Posttreatment toxicity following single-fraction versus multifraction hypofractionated stereotactic radiosurgery for larger meningiomas.

Objective: Stereotactic radiosurgery (SRS) has been used to manage patients with intracranial meningioma with contraindications to resection. Limitations to SRS traditionally include tumors > 3 cm due to the risk of posttreatment toxicity. Hypofractionated SRS (hSRS) has been proposed as an alternative for tumors exceeding volume constraints for single-fraction SRS, although how hypofractionation affects the volume versus toxicity relationship has not been reported. Thus, the authors conducted a single-institution retrospective analysis of the medical records of patients receiving single-fraction SRS or multifraction hSRS for large (> 2 cm) meningiomas to assess the effect of hypofractionation on the likelihood of posttreatment toxicity.

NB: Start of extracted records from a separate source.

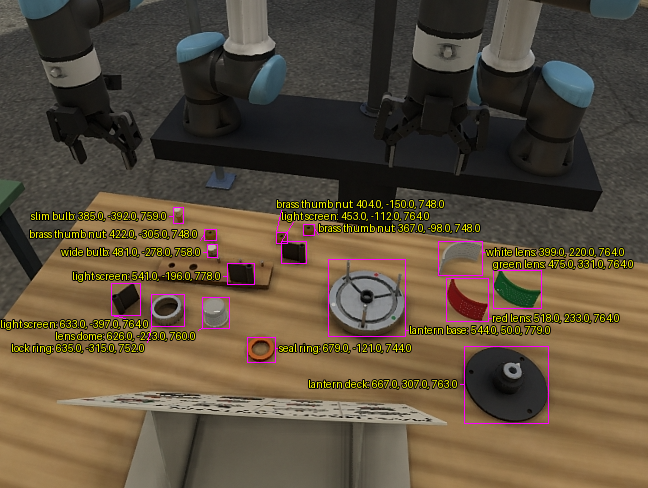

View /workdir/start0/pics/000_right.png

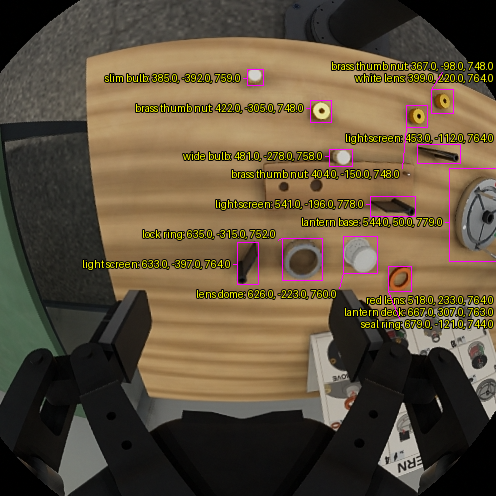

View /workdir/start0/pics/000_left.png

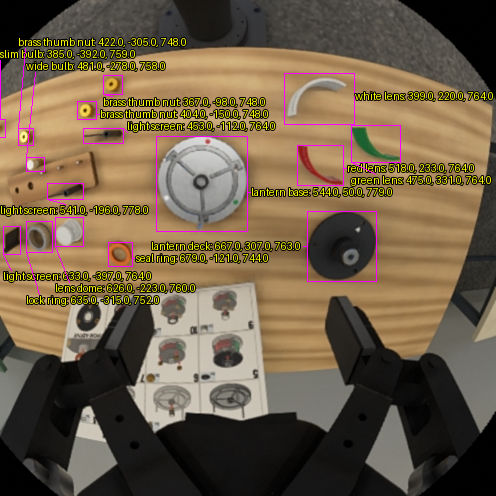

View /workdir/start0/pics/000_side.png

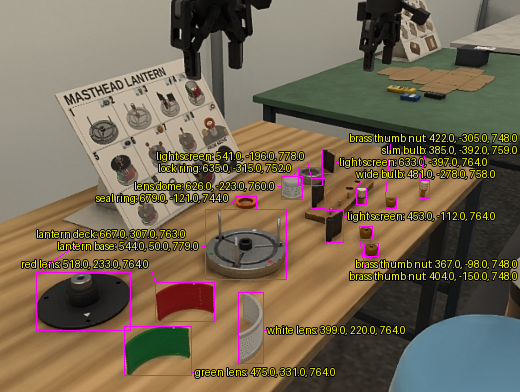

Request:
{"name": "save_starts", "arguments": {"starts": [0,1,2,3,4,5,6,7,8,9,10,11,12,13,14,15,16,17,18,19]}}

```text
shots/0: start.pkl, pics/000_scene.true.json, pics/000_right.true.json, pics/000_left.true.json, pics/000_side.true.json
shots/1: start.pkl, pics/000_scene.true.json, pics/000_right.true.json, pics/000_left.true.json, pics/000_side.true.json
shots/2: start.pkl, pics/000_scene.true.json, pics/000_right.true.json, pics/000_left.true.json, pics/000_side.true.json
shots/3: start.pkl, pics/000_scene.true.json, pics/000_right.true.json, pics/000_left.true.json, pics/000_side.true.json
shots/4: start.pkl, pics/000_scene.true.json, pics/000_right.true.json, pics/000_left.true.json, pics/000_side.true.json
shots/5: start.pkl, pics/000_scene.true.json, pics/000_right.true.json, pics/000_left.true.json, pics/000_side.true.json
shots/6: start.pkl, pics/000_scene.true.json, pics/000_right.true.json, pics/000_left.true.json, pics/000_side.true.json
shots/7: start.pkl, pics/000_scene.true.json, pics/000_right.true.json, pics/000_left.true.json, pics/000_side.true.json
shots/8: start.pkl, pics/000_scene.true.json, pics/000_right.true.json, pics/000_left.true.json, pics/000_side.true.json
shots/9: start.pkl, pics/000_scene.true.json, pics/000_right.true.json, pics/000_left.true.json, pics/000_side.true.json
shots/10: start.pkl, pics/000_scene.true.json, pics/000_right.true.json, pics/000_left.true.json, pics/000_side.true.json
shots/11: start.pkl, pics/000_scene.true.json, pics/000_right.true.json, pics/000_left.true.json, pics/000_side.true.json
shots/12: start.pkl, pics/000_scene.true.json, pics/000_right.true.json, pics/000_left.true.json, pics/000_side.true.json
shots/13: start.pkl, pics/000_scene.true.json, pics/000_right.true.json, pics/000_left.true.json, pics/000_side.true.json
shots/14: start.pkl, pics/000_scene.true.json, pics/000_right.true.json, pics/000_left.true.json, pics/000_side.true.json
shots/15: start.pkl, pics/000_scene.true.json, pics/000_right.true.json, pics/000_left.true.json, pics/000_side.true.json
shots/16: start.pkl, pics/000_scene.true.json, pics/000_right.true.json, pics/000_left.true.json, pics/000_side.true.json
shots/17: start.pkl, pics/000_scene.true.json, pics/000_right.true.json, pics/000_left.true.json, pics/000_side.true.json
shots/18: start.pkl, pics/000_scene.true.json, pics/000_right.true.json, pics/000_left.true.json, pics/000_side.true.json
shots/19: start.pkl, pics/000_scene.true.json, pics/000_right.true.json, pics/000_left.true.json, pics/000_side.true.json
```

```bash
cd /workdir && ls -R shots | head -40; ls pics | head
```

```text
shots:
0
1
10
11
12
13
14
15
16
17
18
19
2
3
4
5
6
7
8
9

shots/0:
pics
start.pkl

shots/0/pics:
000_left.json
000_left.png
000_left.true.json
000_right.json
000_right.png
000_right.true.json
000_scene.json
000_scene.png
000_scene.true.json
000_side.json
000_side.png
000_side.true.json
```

Methods: Patients were identified using the Wake Forest University Department of Radiation Oncology prospectively administered Gamma Knife database. Patients were included if they had single-fraction SRS or multifraction hSRS for a diagnosis of meningioma that was > 2 cm. Analysis was limited to tumor volumes between 2.7 and 49.3 cm3, the overlapping range shared by those undergoing hSRS or SRS. Electronic medical records were used to determine patient and tumor characteristics and clinical outcomes.

Results: A total of 121 SRS cases with a median dose of 12 Gy and 51 hSRS cases with a median dose of 20 Gy with tumor volumes between 2.7 and 49.3 cm3 were identified and included in the analysis. The probabilities of freedom from local failure at 1, 3, and 5 years were 87.0%, 79.0%, and 63.6%, respectively, for patients receiving single-fraction SRS and 96.0%, 91.0%, and 91.0%, respectively, for patients receiving multifraction hSRS. The probabilities of overall survival at 1, 3, and 5 years were 97.5%, 79.7%, and 72.6%, respectively, for patients receiving single-fraction SRS and 85.5%, 80.9%, and 76.4%, respectively, for patients receiving multifraction hSRS. Eighteen (14.9%) of 121 patients receiving single-fraction SRS experienced Common Terminology Criteria for Adverse Events (CTCAE) grade ≥ 2 toxicity, and 12 (23.5%) of 51 patients receiving multifraction hSRS experienced CTCAE grade ≥ 2 toxicity.

Conclusions: When controlling for tumor volume, despite higher treatment doses in the hSRS group relative to the SRS group, posttreatment toxicity was not significantly different between the groups, and freedom from local failure was improved in the hSRS group. For patients with larger meningiomas, multifraction hSRS may help to limit the risk of posttreatment edema and toxicity, while maintaining acceptable freedom from local failure.